İzmir'de, karın ağrısı şikayeti üzerine başvurduğu hastanede, kronik böbrek yetmezliği hastası olduğunu öğrenen Dilek Gençyılmaz, 6,5 yıldır diyalize giriyor. Gençyılmaz için iki kez bağışçı bulunduğu haberi geldi ancak kan ve doku uyuşmazlığı nedeniyle organ nakli gerçekleşmedi. Haftanın 3 günü 8 saat diyalize giren Gençyılmaz, 2 kez hem sevinci hem hayal kırıklığını bir arada yaşadığını ve umudunu hiç kaybetmediğini söyledi. Kendisi gibi organ nakli bekleyen hastalar için sesini duyurmak istediğini belirten Gençyılmaz, '3-9 Kasım Organ ve Doku Bağışı Haftası' nedeniyle İzmir Kordon'da farkındalık eylemi yaptı. Evde hazırladığı 'Organlarınız toprak olmasın', 'İnsanları yaşatmak sizin elinizde', 'Onların umutları olun' ve 'Organ bağışı hayat kurtarır' yazılı dövizler açan Gençyılmaz'ın eylemine, çevredeki bazı kişiler de destek verdi.
'KİMSE BAŞINA GELMEDEN ANLAMIYOR'
Nakil bekleyen hastalara umut olmayı amaçladığını söyleyen Dilek Gençyılmaz, "2014 yılının aralık ayında karın ağrısı şikayetiyle sağlık ocağına gittim. Değerlerimin yüksek olduğunu öğrendim. Hastanede ise böbrek yetmezliği teşhisi konuldu. 6 ay diyet uyguladım. Sonra diyalize bağlandım. 6,5 yıldır diyalizdeyim. 6 yıl diyaliz merkezinde tedavi gördüm. 5 aydır da ev diyalizi görüyorum. Evde 8 saat diyalize giriyorum. Haftanın 3 günü diyalize bağlıyım" dedi.
Organ bağışı için toplumdaki farkındalığı arttırmayı istediğini anlatan Gençyılmaz, şunları söyledi:
"Organ bağışı hayat kurtarır. Herkesten organlarını bağışlamalarını istiyorum. 3-9 Kasım Organ Bağışı Haftası için bir etkinlik düzenledim. Pankartlar kaldırtıp insanlara umut olmak adına onlara seslendim. Talebim organ bağışının artması. İnsanlar, organ bağışına pek sıcak bakmıyor. Kişi, gerçekten başına gelmeden anlamıyor. Bana, 'Geçmiş olsun.
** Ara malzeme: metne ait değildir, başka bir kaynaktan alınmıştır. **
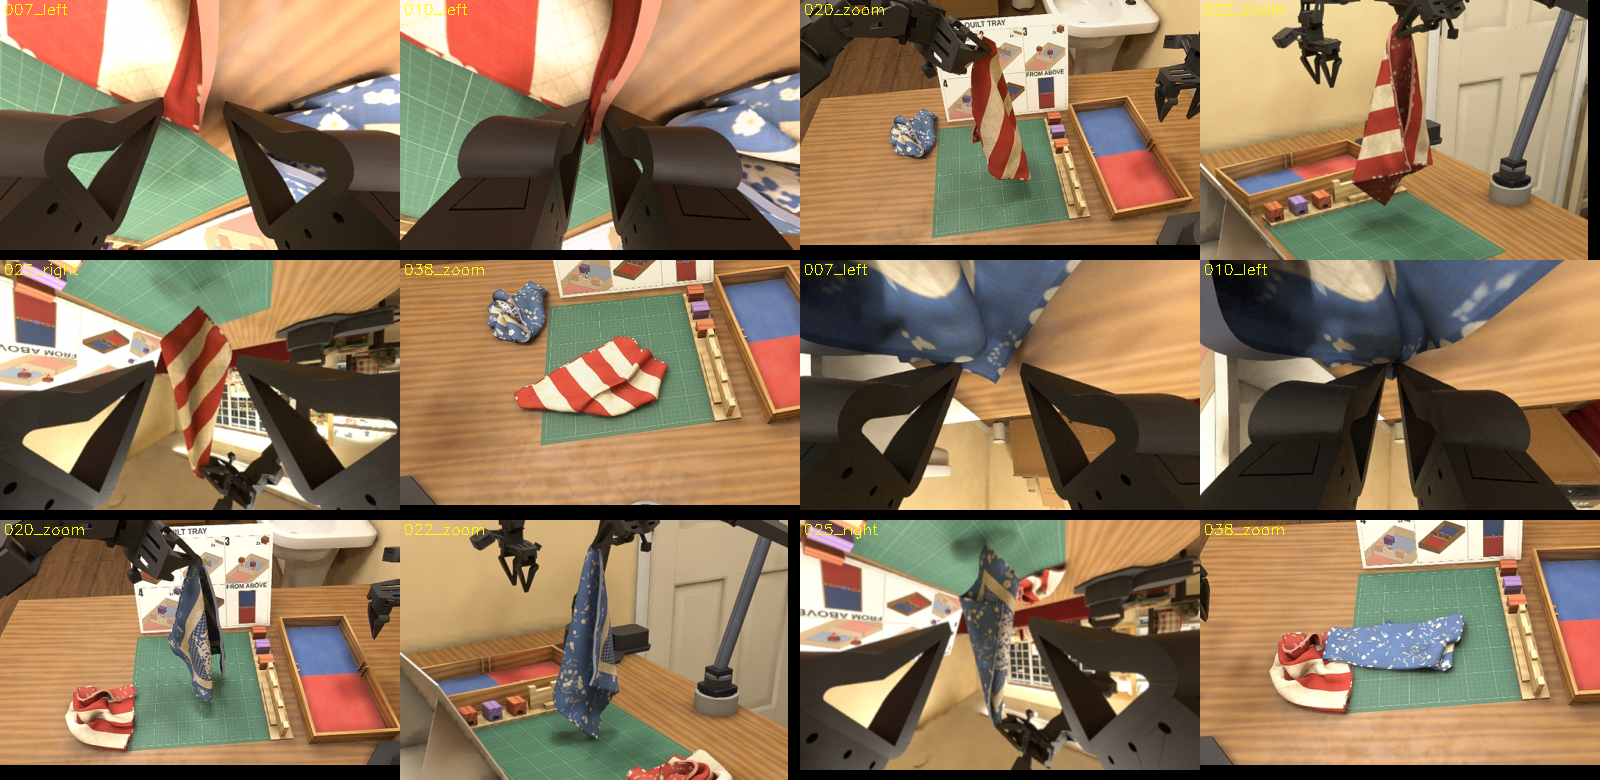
Üzüldüm, anlıyorum' diyorlar ama kimse kimseyi başına gelmeden anlayamaz. Kalp ve akciğer nakli bekleyen insanlar hayatını kaybedebiliyor. Çünkü, akciğer nakli bekleyenler oksijen tüpüyle yaşıyorlar. Kalp piliyle yaşayanlar var. Bu destek yeterli olmadığında hayatlarını kaybediyorlar. Biz, diyalizde hayatımızı sürdürebiliyoruz ama onların pek bir şansı olmuyor. Bu nedenle herkesten organ bağışı yapmalarını istiyorum."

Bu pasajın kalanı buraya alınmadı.